A Different Light: Report from the 2009 Changing Lives Through Literature Conference

cltl logoAllan McDougall is a graduate student from the University of Waterloo, Ontario, Canada. Allan is a staunch believer in language as social action, with a focus on reading and writing. Allan is currently writing his MA thesis on Changing Lives Through Literature, and writes about professional and academic issues on his blog:
allanmcdougall.wordpress.com.


Changing Courts Through Literature

The theme of this year’s Changing Lives Through Literature annual conference was Law and Literature. Once again, CLTL facilitators (professors, graduate students, probation officers, and judges) met just outside of Boston to attend a morning panel and subsequent group discussions. Dr. Ronald Corbett, moderator and Executive Director of the Massachusetts Supreme Judicial Court, began the day’s panel with a thought experiment. He proposed a program called Changing Courts Through Literature, asking whether literature can humanize courts, perhaps by shedding light on human struggles? “What happens in the program that allows the picture to get filled out?” Dr Corbett asked, “In the session, do you see participants in a different light?”

 

“Reading a particular work hasn’t changed my practice,” answered Judge Sydney Hanlon, panelist and Presiding Justice at Dorchester District Court, “but the process of reading with people who come from different places and who I will sentence, people who I will judge, teaches you about their lives.” Judge Hanlon shared that she once sat in a CLTL classroom with eight women, and all of them had life insurance on their young sons. “You don’t see people the same way when you learn something like that about them.”

 

Judy Lawler, panelist and Chelsea District Court probation officer, shared that she volunteers for CLTL after her work day ends. Chelsea’s sessions, like most CLTL programs, operates as a structured reading group, often with written assignments to accompany readings. Judy compared her time in a CLTL classroom to entering a fantasy world, a world of imagination where perspectives change. “As a probation officer discussing, you see your probationers in a totally different light.”

 

The impact of CLTL sessions on probationers is also clearly felt by the justice professionals who attend the sessions. Judge Robert Kane, panelist, CLTL co-founder, and Massachusetts Superior Court Justice, told us, “When an individual shares with you the dread and anxiety of being imprisoned, or the fear of being profiled and arrested on the street for no reason, you realize that probation, while serving the necessary purpose of supervision, also profoundly impacts individuals. I wouldn’t know that as fully were it not for CLTL. And I have that in my mind when I think about probation.”

 

“There’s a side to probationers that court officials don’t see,” agreed Rodney Dailey, founder of Gang Peace and Street Peace “Even though you think you know everything you need to know, no one really knows the extent of what’s going on in someone’s life.
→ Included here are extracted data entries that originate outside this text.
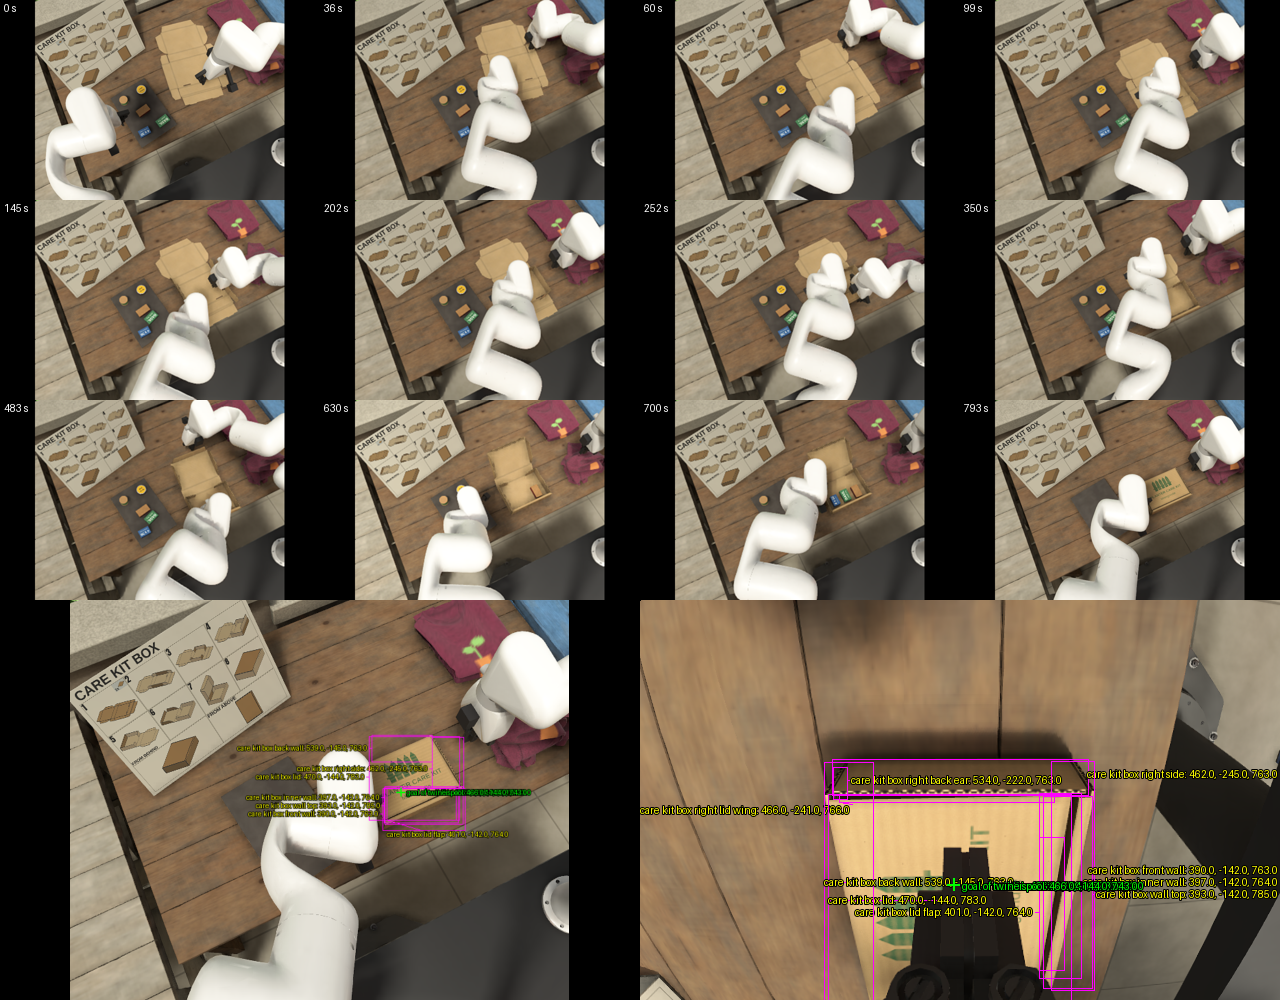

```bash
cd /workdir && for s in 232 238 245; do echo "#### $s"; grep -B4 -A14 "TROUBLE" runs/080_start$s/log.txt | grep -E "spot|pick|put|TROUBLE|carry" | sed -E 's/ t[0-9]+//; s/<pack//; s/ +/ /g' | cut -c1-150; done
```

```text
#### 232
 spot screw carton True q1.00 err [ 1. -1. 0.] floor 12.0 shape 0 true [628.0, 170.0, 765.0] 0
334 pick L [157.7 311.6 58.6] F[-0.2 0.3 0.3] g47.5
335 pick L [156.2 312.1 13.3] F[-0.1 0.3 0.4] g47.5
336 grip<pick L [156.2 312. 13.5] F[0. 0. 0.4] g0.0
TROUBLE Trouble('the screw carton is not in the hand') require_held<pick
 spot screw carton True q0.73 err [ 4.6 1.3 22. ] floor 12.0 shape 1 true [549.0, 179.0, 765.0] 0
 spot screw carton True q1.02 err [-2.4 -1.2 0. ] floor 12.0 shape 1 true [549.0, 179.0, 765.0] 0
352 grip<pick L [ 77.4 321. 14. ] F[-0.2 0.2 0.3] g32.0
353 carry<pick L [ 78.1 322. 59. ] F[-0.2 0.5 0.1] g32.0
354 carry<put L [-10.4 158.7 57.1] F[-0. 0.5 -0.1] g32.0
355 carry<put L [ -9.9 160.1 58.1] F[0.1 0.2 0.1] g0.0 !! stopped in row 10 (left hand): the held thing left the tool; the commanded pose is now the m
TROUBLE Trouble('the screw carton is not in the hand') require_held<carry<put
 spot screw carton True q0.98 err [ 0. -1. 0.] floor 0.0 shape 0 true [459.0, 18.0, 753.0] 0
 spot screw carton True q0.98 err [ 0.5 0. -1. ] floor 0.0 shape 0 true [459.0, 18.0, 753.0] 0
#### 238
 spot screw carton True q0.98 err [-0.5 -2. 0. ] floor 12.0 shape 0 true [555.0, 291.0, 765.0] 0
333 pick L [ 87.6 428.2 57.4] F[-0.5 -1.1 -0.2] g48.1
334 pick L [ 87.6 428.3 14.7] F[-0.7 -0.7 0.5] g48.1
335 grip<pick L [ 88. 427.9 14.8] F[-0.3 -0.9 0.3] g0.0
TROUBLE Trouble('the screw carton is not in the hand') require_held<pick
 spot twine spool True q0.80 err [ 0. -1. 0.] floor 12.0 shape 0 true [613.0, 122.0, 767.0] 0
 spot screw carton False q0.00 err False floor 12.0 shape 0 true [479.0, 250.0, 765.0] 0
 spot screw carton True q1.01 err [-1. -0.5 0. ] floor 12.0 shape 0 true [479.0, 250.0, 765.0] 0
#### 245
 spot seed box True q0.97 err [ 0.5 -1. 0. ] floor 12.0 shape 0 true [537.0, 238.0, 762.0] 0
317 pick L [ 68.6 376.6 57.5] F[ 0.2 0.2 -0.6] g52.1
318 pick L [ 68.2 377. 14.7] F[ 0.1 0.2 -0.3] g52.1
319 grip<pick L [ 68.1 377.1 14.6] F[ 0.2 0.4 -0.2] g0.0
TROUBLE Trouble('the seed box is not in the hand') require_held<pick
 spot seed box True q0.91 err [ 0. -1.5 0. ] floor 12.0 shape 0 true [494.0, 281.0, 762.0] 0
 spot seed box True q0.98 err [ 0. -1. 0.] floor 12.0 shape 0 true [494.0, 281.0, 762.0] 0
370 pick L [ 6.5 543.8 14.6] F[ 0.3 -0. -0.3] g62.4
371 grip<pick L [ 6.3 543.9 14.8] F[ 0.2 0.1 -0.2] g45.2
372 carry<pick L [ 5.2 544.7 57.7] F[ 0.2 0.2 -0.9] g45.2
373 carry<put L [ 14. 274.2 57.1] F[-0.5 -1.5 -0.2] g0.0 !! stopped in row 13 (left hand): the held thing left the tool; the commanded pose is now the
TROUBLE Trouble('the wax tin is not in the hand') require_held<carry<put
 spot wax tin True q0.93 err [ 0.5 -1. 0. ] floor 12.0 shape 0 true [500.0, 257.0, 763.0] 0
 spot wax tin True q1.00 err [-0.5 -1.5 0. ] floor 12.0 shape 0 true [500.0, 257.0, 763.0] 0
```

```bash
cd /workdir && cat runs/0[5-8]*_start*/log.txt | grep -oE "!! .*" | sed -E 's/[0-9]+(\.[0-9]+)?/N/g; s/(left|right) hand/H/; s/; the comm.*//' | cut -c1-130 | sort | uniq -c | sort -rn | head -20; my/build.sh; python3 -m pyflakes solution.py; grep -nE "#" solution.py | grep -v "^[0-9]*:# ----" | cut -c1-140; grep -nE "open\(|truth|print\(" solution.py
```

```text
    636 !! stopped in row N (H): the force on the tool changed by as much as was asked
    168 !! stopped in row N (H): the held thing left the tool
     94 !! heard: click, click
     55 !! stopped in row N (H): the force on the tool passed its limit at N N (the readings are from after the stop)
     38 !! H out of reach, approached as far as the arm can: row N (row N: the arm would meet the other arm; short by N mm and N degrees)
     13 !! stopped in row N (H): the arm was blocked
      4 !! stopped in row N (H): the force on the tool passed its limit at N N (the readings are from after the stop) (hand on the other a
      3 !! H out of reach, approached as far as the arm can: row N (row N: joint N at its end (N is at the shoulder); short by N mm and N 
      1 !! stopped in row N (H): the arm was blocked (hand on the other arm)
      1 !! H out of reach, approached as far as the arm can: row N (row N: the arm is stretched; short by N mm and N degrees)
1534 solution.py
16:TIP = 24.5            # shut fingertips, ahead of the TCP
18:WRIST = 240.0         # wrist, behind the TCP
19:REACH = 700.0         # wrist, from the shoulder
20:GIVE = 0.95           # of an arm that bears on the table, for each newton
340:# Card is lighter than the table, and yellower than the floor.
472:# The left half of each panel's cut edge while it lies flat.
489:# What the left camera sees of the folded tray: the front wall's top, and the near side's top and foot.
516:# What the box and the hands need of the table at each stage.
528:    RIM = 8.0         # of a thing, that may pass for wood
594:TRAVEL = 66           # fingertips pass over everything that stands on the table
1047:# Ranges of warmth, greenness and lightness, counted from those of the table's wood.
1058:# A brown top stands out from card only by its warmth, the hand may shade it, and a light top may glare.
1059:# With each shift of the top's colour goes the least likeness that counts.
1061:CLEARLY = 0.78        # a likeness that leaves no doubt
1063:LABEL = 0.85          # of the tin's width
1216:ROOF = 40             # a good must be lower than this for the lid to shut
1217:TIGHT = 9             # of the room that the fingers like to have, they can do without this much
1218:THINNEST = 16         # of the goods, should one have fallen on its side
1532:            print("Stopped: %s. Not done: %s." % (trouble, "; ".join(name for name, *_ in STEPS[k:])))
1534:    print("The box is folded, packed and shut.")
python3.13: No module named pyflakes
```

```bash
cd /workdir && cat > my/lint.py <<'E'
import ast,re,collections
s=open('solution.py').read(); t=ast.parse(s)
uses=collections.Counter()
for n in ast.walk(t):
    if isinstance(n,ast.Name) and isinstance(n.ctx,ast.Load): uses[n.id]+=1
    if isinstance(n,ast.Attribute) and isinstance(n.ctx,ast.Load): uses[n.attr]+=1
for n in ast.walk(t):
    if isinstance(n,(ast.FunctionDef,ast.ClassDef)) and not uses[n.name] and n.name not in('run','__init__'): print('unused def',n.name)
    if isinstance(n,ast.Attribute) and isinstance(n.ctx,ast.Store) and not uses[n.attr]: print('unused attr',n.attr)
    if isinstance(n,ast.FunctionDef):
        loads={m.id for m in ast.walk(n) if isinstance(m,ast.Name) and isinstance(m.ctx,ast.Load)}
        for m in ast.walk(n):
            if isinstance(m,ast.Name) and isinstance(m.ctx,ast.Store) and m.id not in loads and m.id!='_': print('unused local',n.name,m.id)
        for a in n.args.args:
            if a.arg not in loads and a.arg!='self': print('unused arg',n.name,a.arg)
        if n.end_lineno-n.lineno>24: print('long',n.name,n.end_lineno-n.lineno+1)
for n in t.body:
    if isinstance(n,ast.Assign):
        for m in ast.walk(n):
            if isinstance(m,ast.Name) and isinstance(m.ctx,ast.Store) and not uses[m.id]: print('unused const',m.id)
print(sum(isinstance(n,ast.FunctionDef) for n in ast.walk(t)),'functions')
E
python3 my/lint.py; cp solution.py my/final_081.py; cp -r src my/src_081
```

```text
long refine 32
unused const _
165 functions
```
Courts expect these individuals to walk the laid out path, but they don’t see all of the distractions. Probationers are walking this line to trying to get themselves together, but they often have unresolved disputes and conflicts in their communities—you don’t know about them, but they deal with it daily. At any given time, something can break out or happen and here’s a new court case.”

 

Changing Perceptions Through Literature

“Do the offenders see you in a different light?” Dr Corbett invited the panel to answer, opening this portion of the conference to the floor as well.

 

“They see EVERYTHING in a different light! This program gives people imagination. And imagination goes beyond four corners of a book or a written assignment,” replied Adita Vasquez, West Roxbury probation officer. Vasquez’s probationers, all female, “never thought of themselves as able to accomplish something. They graduate Changing Lives Through Literature and it’s the first time many of them have done anything like that before. You witness a complete metamorphosis of attitude and self-esteem.”

 

Judge Hanlon replied that “this program lets people know they’re not alone. The probationers learn that the things that people struggle with are universal. CLTL gives these individuals a chance to discuss that. Good literature hits those issues at a depth that makes it okay to talk about it.”

 

“Not only that,” shared Judge Joe Dever, “offenders look at the judiciary completely differently. That’s my experience after over 18 years with this program.”

 

Changing Lives Through Literature

But how much of an impact could a CLTL course have on criminal offenders? Judge Joe Dever shared the following story about why he believes this program works:

 

“I was at the deli, and the woman working behind the counter came to me and said that I sentenced her to Changing Lives Through Literature back in the 90s. ‘At that time, social services had taken away my children,’ she said, ‘I had a serious addiction; I was heading for incarceration and death. Your program totally changed my life.’”

 

“She introduced me to her coworkers as ‘the man who changed my life.’ She said ‘I never set the world on fire, but I’m alcohol free and drug free, I’m chief of a deli and I got my children back from public custody. My oldest is a sophomore at North Shore Community College, and the other one is a Senior in High School, getting a scholarship to Salem State. God knows I would have never seen them again if not for Changing Lives Through Literature. I’ve credited the program through that process.’”

 

“Good literature,” replied CLTL co-founder and English professor Robert Waxler, “offers a different kind of experience through the language than the law. Law is a language based on rules; literature, at the best moments, operates and illuminates aspects of the human heart. It presents a new understanding of the world. Law and literature need each other but operate in different ways.”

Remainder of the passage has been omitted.